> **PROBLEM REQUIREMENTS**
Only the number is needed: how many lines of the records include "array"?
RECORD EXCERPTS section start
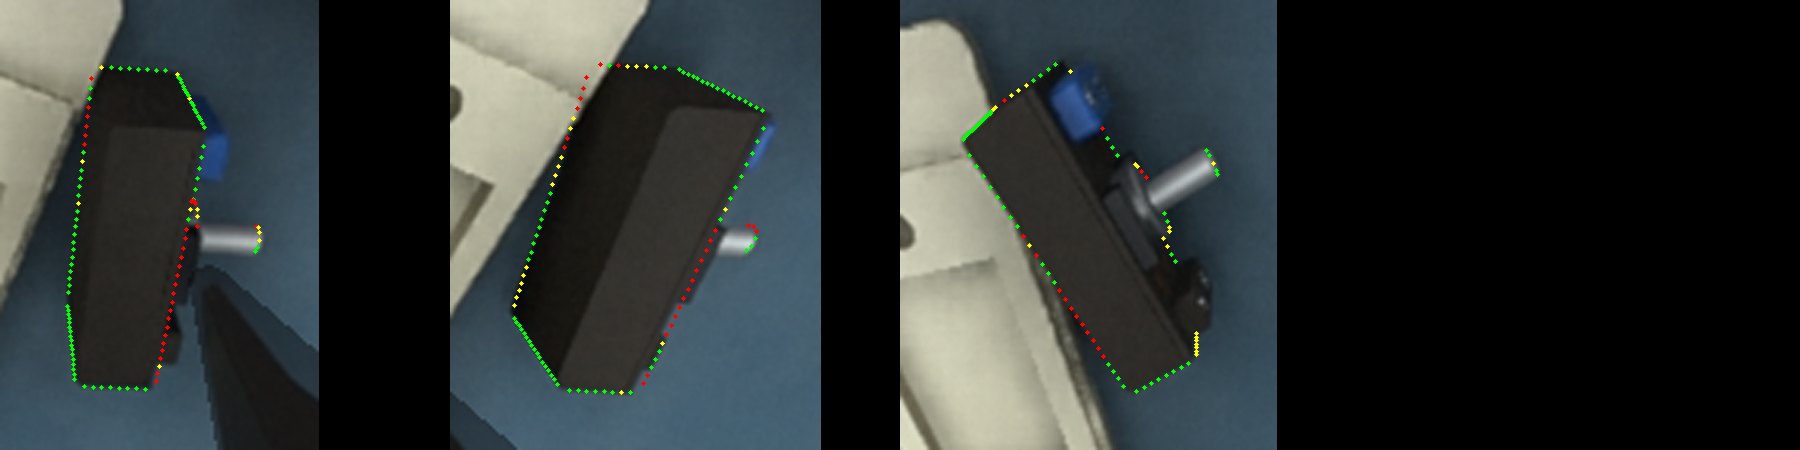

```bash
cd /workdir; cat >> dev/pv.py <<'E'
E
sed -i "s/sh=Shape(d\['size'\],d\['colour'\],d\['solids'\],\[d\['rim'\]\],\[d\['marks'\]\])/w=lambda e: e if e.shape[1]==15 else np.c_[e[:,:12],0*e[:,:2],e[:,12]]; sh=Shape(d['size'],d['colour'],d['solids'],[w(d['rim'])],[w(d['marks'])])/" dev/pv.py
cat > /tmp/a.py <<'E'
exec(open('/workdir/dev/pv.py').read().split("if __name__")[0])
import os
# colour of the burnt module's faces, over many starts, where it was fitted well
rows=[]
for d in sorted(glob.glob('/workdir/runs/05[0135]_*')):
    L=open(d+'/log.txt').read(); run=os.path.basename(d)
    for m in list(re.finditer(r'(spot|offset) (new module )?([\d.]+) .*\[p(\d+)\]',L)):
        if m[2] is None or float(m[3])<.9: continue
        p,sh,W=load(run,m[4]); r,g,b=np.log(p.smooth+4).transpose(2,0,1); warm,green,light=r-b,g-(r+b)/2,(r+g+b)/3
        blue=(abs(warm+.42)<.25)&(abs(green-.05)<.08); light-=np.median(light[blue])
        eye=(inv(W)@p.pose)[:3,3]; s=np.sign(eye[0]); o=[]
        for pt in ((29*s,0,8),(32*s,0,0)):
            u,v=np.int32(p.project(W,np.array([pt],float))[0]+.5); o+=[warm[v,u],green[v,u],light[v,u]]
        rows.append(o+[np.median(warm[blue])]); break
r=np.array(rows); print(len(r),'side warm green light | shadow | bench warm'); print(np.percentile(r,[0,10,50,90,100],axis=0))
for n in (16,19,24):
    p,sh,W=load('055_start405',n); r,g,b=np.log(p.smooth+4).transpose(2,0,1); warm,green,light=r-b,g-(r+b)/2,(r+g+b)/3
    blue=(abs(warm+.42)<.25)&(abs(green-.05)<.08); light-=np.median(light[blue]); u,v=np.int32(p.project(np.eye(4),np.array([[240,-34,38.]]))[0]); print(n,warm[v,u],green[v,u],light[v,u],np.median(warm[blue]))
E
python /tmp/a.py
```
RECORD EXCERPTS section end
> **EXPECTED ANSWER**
3